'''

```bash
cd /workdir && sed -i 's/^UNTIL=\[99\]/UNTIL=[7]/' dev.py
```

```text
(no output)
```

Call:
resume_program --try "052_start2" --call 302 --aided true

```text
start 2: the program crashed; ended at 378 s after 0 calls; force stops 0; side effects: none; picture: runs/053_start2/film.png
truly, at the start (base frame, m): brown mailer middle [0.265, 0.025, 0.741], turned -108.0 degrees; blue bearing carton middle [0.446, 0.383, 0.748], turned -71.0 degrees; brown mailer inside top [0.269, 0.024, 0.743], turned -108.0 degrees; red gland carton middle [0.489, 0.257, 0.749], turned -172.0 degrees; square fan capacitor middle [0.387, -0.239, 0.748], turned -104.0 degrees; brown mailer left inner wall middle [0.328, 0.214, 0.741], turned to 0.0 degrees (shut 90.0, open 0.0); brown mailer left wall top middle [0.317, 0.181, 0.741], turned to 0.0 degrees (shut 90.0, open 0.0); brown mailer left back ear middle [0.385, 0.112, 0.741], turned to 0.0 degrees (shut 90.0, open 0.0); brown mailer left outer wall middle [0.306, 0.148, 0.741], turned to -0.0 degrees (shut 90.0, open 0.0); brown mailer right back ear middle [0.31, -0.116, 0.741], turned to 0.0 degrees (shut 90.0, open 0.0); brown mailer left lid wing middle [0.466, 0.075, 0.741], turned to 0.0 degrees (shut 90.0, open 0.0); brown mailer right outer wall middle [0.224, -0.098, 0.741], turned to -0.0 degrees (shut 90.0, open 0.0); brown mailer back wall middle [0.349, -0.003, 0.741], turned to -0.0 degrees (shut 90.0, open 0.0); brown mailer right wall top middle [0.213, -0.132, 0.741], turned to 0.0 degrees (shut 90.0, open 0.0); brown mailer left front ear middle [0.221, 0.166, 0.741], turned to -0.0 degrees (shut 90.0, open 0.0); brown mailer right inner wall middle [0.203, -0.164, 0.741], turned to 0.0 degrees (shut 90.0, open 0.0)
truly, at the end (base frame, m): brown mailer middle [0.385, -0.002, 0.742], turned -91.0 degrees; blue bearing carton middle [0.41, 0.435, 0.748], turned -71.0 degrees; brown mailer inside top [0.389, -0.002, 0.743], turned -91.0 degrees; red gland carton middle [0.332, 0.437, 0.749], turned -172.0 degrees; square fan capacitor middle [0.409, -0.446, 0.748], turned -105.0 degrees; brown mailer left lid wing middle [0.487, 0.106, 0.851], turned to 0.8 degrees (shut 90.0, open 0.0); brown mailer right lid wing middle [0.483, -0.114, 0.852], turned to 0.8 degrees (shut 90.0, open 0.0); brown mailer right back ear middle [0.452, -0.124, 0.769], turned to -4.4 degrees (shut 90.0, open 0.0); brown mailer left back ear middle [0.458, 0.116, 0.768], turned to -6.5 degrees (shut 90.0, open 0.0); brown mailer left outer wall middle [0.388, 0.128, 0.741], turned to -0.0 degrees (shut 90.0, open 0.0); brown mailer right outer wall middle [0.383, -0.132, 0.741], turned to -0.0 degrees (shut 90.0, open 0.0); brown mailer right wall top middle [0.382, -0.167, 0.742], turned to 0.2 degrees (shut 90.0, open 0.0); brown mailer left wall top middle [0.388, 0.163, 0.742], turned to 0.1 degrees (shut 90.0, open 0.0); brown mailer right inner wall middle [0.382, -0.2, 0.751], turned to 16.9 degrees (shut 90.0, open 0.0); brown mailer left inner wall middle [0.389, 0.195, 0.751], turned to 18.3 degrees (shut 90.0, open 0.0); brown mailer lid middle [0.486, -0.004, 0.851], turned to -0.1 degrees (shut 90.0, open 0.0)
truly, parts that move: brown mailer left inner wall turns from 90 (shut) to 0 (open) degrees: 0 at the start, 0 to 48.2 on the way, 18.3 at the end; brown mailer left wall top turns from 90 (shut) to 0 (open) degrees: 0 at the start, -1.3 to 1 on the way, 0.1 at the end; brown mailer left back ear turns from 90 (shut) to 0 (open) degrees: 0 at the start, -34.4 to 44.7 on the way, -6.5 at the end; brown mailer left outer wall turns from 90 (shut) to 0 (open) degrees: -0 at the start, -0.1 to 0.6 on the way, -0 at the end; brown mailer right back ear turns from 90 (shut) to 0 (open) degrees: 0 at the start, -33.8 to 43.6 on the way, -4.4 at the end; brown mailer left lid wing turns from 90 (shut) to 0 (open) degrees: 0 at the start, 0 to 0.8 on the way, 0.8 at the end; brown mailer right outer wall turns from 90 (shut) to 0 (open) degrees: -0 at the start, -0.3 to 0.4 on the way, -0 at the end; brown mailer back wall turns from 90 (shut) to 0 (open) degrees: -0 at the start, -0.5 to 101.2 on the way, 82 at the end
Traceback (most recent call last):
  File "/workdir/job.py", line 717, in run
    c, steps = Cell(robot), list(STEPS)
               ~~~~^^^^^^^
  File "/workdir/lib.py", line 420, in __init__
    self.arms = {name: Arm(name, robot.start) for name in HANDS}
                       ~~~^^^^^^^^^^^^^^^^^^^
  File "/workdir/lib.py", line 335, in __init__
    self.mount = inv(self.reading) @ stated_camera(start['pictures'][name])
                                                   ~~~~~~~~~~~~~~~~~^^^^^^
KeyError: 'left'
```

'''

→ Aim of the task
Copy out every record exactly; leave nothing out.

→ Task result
```bash
cd /workdir && sed -i 's/^UNTIL=\[99\]/UNTIL=[7]/' dev.py
```

```text
(no output)
```

Call:
resume_program --try "052_start2" --call 302 --aided true

```text
start 2: the program crashed; ended at 378 s after 0 calls; force stops 0; side effects: none; picture: runs/053_start2/film.png
truly, at the start (base frame, m): brown mailer middle [0.265, 0.025, 0.741], turned -108.0 degrees; blue bearing carton middle [0.446, 0.383, 0.748], turned -71.0 degrees; brown mailer inside top [0.269, 0.024, 0.743], turned -108.0 degrees; red gland carton middle [0.489, 0.257, 0.749], turned -172.0 degrees; square fan capacitor middle [0.387, -0.239, 0.748], turned -104.0 degrees; brown mailer left inner wall middle [0.328, 0.214, 0.741], turned to 0.0 degrees (shut 90.0, open 0.0); brown mailer left wall top middle [0.317, 0.181, 0.741], turned to 0.0 degrees (shut 90.0, open 0.0); brown mailer left back ear middle [0.385, 0.112, 0.741], turned to 0.0 degrees (shut 90.0, open 0.0); brown mailer left outer wall middle [0.306, 0.148, 0.741], turned to -0.0 degrees (shut 90.0, open 0.0); brown mailer right back ear middle [0.31, -0.116, 0.741], turned to 0.0 degrees (shut 90.0, open 0.0); brown mailer left lid wing middle [0.466, 0.075, 0.741], turned to 0.0 degrees (shut 90.0, open 0.0); brown mailer right outer wall middle [0.224, -0.098, 0.741], turned to -0.0 degrees (shut 90.0, open 0.0); brown mailer back wall middle [0.349, -0.003, 0.741], turned to -0.0 degrees (shut 90.0, open 0.0); brown mailer right wall top middle [0.213, -0.132, 0.741], turned to 0.0 degrees (shut 90.0, open 0.0); brown mailer left front ear middle [0.221, 0.166, 0.741], turned to -0.0 degrees (shut 90.0, open 0.0); brown mailer right inner wall middle [0.203, -0.164, 0.741], turned to 0.0 degrees (shut 90.0, open 0.0)
truly, at the end (base frame, m): brown mailer middle [0.385, -0.002, 0.742], turned -91.0 degrees; blue bearing carton middle [0.41, 0.435, 0.748], turned -71.0 degrees; brown mailer inside top [0.389, -0.002, 0.743], turned -91.0 degrees; red gland carton middle [0.332, 0.437, 0.749], turned -172.0 degrees; square fan capacitor middle [0.409, -0.446, 0.748], turned -105.0 degrees; brown mailer left lid wing middle [0.487, 0.106, 0.851], turned to 0.8 degrees (shut 90.0, open 0.0); brown mailer right lid wing middle [0.483, -0.114, 0.852], turned to 0.8 degrees (shut 90.0, open 0.0); brown mailer right back ear middle [0.452, -0.124, 0.769], turned to -4.4 degrees (shut 90.0, open 0.0); brown mailer left back ear middle [0.458, 0.116, 0.768], turned to -6.5 degrees (shut 90.0, open 0.0); brown mailer left outer wall middle [0.388, 0.128, 0.741], turned to -0.0 degrees (shut 90.0, open 0.0); brown mailer right outer wall middle [0.383, -0.132, 0.741], turned to -0.0 degrees (shut 90.0, open 0.0); brown mailer right wall top middle [0.382, -0.167, 0.742], turned to 0.2 degrees (shut 90.0, open 0.0); brown mailer left wall top middle [0.388, 0.163, 0.742], turned to 0.1 degrees (shut 90.0, open 0.0); brown mailer right inner wall middle [0.382, -0.2, 0.751], turned to 16.9 degrees (shut 90.0, open 0.0); brown mailer left inner wall middle [0.389, 0.195, 0.751], turned to 18.3 degrees (shut 90.0, open 0.0); brown mailer lid middle [0.486, -0.004, 0.851], turned to -0.1 degrees (shut 90.0, open 0.0)
truly, parts that move: brown mailer left inner wall turns from 90 (shut) to 0 (open) degrees: 0 at the start, 0 to 48.2 on the way, 18.3 at the end; brown mailer left wall top turns from 90 (shut) to 0 (open) degrees: 0 at the start, -1.3 to 1 on the way, 0.1 at the end; brown mailer left back ear turns from 90 (shut) to 0 (open) degrees: 0 at the start, -34.4 to 44.7 on the way, -6.5 at the end; brown mailer left outer wall turns from 90 (shut) to 0 (open) degrees: -0 at the start, -0.1 to 0.6 on the way, -0 at the end; brown mailer right back ear turns from 90 (shut) to 0 (open) degrees: 0 at the start, -33.8 to 43.6 on the way, -4.4 at the end; brown mailer left lid wing turns from 90 (shut) to 0 (open) degrees: 0 at the start, 0 to 0.8 on the way, 0.8 at the end; brown mailer right outer wall turns from 90 (shut) to 0 (open) degrees: -0 at the start, -0.3 to 0.4 on the way, -0 at the end; brown mailer back wall turns from 90 (shut) to 0 (open) degrees: -0 at the start, -0.5 to 101.2 on the way, 82 at the end
Traceback (most recent call last):
  File "/workdir/job.py", line 717, in run
    c, steps = Cell(robot), list(STEPS)
               ~~~~^^^^^^^
  File "/workdir/lib.py", line 420, in __init__
    self.arms = {name: Arm(name, robot.start) for name in HANDS}
                       ~~~^^^^^^^^^^^^^^^^^^^
  File "/workdir/lib.py", line 335, in __init__
    self.mount = inv(self.reading) @ stated_camera(start['pictures'][name])
                                                   ~~~~~~~~~~~~~~~~~^^^^^^
KeyError: 'left'
```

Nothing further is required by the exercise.